Politik Pemerintahan

Legislator Pamekasan Minta Jembatan Putus Segera Diperbaiki

Pamekasan (beritajatim.com) – Legislator Pamekasan, H Masykur Rasid berharap kondisi jembatan penghubung antar desa/kelurahan Larangan Badung dan Kowel yang ambruk dan putus akibat banjir, dapat segera diperbaiki agar dapat digunakan kembali oleh masyarakat setempat.

Jembatan penghubung antara Desa Larangan Badung, Palengaan, dan Kelurahan Kowel, Pamekasan, ambruk dan putus akibat derasnya terjangan banjir yang terjadi pada Senin (11/1/2021) lalu. Bahkan sejumlah anggota Komisi III DPRD Pamekasan bersama perwakilan Pemkab setempat, sempat meninjau kondisi jembatan tersebut.

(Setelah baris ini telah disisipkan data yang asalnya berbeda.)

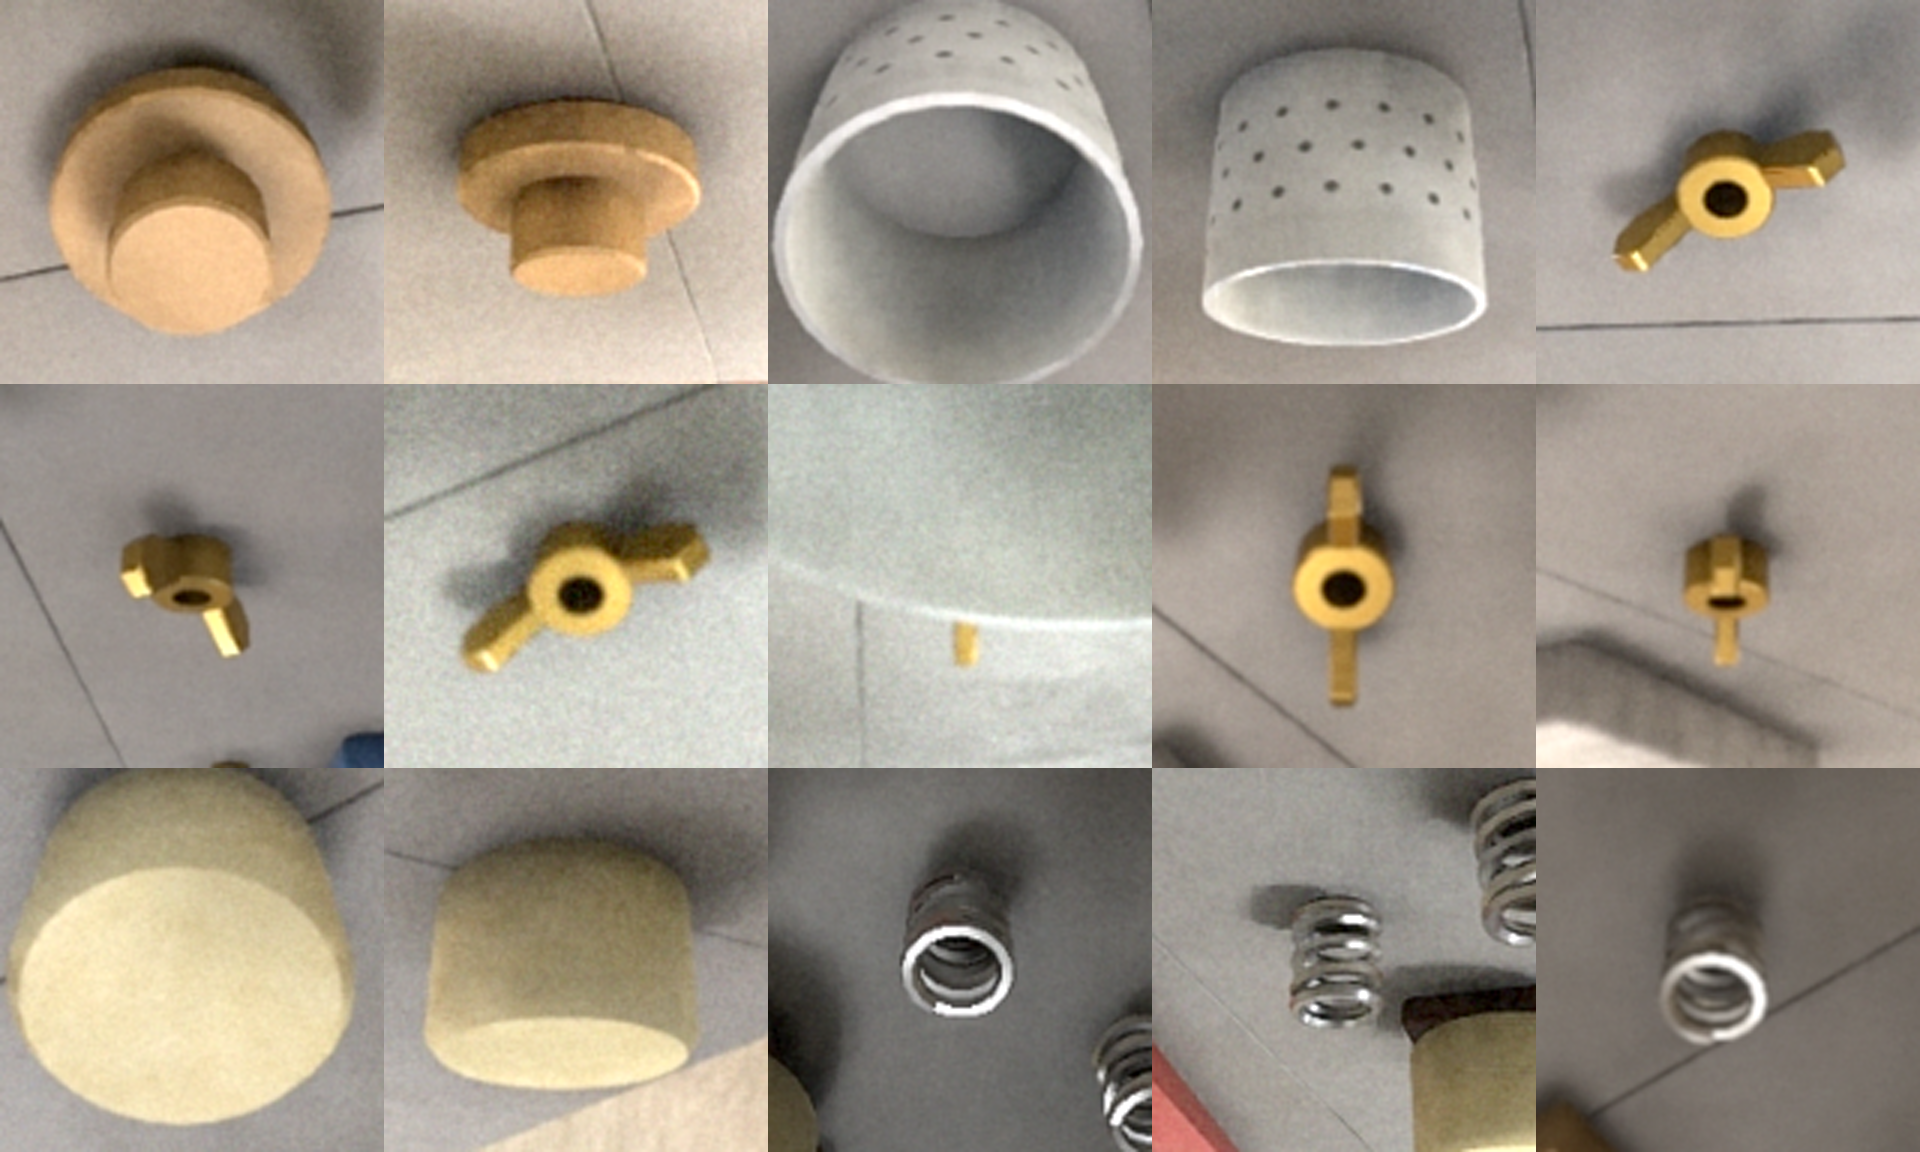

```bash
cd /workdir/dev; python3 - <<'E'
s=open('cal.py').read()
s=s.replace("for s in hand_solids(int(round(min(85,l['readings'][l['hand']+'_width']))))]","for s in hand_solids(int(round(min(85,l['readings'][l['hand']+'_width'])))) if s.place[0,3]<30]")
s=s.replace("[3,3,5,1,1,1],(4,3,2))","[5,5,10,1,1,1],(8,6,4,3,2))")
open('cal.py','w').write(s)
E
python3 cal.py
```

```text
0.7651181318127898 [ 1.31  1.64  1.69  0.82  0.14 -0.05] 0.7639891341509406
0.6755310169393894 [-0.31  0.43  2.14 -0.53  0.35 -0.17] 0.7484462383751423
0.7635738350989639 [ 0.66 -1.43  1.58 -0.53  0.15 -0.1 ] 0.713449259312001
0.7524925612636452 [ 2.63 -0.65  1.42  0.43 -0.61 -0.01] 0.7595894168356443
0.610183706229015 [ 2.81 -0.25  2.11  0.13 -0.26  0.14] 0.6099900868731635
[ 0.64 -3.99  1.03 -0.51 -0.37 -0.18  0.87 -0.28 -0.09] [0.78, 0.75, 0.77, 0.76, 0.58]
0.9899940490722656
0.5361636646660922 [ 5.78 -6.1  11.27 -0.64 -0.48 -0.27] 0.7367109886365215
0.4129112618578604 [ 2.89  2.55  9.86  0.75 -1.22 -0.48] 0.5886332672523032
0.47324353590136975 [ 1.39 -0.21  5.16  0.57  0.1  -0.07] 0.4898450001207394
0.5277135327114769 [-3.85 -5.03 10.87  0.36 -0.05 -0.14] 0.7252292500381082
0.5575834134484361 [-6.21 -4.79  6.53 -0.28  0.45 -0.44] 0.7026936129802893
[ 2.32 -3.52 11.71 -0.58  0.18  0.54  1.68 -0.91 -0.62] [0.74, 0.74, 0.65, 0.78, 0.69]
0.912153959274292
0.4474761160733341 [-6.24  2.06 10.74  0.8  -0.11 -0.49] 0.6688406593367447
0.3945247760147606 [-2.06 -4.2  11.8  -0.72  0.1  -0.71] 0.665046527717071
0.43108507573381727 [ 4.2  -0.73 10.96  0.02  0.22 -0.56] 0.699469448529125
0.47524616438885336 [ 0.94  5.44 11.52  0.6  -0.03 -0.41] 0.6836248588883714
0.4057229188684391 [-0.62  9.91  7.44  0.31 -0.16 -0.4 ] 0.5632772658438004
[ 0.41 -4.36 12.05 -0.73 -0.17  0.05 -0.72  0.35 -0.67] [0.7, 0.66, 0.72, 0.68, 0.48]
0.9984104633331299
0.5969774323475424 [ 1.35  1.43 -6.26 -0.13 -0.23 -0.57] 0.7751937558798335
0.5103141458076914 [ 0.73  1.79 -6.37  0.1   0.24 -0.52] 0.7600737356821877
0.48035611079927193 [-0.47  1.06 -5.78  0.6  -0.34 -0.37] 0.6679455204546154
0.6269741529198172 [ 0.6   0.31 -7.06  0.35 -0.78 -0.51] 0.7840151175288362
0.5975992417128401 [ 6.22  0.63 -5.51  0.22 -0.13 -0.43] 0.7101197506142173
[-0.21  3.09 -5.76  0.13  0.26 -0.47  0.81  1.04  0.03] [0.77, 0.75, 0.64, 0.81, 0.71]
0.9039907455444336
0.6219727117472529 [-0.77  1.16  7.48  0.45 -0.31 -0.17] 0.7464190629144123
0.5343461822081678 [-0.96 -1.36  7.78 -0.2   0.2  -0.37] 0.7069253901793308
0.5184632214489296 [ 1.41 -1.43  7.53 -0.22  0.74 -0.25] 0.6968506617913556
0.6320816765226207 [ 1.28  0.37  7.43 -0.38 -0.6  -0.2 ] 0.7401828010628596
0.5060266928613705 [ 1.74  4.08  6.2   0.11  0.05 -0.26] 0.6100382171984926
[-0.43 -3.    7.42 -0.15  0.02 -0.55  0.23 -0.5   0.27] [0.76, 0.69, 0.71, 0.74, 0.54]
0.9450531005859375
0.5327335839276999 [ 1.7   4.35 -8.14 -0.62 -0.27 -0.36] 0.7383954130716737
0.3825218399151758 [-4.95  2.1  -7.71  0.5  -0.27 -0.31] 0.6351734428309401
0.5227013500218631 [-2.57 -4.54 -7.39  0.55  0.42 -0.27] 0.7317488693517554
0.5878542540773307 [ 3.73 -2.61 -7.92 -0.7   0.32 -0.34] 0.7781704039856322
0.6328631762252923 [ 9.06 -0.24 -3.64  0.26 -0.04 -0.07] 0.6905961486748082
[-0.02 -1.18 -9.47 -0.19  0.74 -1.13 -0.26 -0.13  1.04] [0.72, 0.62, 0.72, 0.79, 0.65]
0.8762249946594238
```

“Penanganan jembatan rusak dan longsor harus segera diperbaiki, karena menjadi satu-satunya akses utama masyarakat di dua desa/kelurahan berbeda. Sehingga nantinya tidak mengganggu aktivitas warga,” kata  H Masykur Rasyid, Selasa (19/1/2021).

Selain itu, politisi muda Partai Persatuan Pembangunan (PPP) Pamekasan, juga menyampaikan langkah sidak bersama sejumlah instansi terkait sebagai upaya memastikan secara langsung berbagai langkah yang akan dilakukan pemerintah. “Tadi juga sudah dipastikan jika keberadaan jembatan ini akan segera diperbaiki,” ungkapnya.

“Bahkan dalam sidak yang kami lakukan, juga mengajak para stakeholders untuk bersama memantau langsung kondisi jembatan ambruk dan longsor. Ada Pak Camat Kota, Lurah Kowel dan Dinas PUPR, sehingga jembatan rusak ini dapat segera diperbaiki secara cepat,” jelas Hamas (sapaan akrab H Masykur Rasid).

Sebelumnya Kepala Dinas Pekerjaan Umum dan Perumahan Rakyat (PUPR) Pemkab Pamekasan, Muharram di sela kegiatan sidak memastikan untuk segera melakukan perbaikan. “Perbaikan jembatan penghubung antar desa ini tentunya menjadi program prioritas, dalam waktu dekat kita tagani secara langsung,” tegasnya.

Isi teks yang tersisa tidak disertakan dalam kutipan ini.